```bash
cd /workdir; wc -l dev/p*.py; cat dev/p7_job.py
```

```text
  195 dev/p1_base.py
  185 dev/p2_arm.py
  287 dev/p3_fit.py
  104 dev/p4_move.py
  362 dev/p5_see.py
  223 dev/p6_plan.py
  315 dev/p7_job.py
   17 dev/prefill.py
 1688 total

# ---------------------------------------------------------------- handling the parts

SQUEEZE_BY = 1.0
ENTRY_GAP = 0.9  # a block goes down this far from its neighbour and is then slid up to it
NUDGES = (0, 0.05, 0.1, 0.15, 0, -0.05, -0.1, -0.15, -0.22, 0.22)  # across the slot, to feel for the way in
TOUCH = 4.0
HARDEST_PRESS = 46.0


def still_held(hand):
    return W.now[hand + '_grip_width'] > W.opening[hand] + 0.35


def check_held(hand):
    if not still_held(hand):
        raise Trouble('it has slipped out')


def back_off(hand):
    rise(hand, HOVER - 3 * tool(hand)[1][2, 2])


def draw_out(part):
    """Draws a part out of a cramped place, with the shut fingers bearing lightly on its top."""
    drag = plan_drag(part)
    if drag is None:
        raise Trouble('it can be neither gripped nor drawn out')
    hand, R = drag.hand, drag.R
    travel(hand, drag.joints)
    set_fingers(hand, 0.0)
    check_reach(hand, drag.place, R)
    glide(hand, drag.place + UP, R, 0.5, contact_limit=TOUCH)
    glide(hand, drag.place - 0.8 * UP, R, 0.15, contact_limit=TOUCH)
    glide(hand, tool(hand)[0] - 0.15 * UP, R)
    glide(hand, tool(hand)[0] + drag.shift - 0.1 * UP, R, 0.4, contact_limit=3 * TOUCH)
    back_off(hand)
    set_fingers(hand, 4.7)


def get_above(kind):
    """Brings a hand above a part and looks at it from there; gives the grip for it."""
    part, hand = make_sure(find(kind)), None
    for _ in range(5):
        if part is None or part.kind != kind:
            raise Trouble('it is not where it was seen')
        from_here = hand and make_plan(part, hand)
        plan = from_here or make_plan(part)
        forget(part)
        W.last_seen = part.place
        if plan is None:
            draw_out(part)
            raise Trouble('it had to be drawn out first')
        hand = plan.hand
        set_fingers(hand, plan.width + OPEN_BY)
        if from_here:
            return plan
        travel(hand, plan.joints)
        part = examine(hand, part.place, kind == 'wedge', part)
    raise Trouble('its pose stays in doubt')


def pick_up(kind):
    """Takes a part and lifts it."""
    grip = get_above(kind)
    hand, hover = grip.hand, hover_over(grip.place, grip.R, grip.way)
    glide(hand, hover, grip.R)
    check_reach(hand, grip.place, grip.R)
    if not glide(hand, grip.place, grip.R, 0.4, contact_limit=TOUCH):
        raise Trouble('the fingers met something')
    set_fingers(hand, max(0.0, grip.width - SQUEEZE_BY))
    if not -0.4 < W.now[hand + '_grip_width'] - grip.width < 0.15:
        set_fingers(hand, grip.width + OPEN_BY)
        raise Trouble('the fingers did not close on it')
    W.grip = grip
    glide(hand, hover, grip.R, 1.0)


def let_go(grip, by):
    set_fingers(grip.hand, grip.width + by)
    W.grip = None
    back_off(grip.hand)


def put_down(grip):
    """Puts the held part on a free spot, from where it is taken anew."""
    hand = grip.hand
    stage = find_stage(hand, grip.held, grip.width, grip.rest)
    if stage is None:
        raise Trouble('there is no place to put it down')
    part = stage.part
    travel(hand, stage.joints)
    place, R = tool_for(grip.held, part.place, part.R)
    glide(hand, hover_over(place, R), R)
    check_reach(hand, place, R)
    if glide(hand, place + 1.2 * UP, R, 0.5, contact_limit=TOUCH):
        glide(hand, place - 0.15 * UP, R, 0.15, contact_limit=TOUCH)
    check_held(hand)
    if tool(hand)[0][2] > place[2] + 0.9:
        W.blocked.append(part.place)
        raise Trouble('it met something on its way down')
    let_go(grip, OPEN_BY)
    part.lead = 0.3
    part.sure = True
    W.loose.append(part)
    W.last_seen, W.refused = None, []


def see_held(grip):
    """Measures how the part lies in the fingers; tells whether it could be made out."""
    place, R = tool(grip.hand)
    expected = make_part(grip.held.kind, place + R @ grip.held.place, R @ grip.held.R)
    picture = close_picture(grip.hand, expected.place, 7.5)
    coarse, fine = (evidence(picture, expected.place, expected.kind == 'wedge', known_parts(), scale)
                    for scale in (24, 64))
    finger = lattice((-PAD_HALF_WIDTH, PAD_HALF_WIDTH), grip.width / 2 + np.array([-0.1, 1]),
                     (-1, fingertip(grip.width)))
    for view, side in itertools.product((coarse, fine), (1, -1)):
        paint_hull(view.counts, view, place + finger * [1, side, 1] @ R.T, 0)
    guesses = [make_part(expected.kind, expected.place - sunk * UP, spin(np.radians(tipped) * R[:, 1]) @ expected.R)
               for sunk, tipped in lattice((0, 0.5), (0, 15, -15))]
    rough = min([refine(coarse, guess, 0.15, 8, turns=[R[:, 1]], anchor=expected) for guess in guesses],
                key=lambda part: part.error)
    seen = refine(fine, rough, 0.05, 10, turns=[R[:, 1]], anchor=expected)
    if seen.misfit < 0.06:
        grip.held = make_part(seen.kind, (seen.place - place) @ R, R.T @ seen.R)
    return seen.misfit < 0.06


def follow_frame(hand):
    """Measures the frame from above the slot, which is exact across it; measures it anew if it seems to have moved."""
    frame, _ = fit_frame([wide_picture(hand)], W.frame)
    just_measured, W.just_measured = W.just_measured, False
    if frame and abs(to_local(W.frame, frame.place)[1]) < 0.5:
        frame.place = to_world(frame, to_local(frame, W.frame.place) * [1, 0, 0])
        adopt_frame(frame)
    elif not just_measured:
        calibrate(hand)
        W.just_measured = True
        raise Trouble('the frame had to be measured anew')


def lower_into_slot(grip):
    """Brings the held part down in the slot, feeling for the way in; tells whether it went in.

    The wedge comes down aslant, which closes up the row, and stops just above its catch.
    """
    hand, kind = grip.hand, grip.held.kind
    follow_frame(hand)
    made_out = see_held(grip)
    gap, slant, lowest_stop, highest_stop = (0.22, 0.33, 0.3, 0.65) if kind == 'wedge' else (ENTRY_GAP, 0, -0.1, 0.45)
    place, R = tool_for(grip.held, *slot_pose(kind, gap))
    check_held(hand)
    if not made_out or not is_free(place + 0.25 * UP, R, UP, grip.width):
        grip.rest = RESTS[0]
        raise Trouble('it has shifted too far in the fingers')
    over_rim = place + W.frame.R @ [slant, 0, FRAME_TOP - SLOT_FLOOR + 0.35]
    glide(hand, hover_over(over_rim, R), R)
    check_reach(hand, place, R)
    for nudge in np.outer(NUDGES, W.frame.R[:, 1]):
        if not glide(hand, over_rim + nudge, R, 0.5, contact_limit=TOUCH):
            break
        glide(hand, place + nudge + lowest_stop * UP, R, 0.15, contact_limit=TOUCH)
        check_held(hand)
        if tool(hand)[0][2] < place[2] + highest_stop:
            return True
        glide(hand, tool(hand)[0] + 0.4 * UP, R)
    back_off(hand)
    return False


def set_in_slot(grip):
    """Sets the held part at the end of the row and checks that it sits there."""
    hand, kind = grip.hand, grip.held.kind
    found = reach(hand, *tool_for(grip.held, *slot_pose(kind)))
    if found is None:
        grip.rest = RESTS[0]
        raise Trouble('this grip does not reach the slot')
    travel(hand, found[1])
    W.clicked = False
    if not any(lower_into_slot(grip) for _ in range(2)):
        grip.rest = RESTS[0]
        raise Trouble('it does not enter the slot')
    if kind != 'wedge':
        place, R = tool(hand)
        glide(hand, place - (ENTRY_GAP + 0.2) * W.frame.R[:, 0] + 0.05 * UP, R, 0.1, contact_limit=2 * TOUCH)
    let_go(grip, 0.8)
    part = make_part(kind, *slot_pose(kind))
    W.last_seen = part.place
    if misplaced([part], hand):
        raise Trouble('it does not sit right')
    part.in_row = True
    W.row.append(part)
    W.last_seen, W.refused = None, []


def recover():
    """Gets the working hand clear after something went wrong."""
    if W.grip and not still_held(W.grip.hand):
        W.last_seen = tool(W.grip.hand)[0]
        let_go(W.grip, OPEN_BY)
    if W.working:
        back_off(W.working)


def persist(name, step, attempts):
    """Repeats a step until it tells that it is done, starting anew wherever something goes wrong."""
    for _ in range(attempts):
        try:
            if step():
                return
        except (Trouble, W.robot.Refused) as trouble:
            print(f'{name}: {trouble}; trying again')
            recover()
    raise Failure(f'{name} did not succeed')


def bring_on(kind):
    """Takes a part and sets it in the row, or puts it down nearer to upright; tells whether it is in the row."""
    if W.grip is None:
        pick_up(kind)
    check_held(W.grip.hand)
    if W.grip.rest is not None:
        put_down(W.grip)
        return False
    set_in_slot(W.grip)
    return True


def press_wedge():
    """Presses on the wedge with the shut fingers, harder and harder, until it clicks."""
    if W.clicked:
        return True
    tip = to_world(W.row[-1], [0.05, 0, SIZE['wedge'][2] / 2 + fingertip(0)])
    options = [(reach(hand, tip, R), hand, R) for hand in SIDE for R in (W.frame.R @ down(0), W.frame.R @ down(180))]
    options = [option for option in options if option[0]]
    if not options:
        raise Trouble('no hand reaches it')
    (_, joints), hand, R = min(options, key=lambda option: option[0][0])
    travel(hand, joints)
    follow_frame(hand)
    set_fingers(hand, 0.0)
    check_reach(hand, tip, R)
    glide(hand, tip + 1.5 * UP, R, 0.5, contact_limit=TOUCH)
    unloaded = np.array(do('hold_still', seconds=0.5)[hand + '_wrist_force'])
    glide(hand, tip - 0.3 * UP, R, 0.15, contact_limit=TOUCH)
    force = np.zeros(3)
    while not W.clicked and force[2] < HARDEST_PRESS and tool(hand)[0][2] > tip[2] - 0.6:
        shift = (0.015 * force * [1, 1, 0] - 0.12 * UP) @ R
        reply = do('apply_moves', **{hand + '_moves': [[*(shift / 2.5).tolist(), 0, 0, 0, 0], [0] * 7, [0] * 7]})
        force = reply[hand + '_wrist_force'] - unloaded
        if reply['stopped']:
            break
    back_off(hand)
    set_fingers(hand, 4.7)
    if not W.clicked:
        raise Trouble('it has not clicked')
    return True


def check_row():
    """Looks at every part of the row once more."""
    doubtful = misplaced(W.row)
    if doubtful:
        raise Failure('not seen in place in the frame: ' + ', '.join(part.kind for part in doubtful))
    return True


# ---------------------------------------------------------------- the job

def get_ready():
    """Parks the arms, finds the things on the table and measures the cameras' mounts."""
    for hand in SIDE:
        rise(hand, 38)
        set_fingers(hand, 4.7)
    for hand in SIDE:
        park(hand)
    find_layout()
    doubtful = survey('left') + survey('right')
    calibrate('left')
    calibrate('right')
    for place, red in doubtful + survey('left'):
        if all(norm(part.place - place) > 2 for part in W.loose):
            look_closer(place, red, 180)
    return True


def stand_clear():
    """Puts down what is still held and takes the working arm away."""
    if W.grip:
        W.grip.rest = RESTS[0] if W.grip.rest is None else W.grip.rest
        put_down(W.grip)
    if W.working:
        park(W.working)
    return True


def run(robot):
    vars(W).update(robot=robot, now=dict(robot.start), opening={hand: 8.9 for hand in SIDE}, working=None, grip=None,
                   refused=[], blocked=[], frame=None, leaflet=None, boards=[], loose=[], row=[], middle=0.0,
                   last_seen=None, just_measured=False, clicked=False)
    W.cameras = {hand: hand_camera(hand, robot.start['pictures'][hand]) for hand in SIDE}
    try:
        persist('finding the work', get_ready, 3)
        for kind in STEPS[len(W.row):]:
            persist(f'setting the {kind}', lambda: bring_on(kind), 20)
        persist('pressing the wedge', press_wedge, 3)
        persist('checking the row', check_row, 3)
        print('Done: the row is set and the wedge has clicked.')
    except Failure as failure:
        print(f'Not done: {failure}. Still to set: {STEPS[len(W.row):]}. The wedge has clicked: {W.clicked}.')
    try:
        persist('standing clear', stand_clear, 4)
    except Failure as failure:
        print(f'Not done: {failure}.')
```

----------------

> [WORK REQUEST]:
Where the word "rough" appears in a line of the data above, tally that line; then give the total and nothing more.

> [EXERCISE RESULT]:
2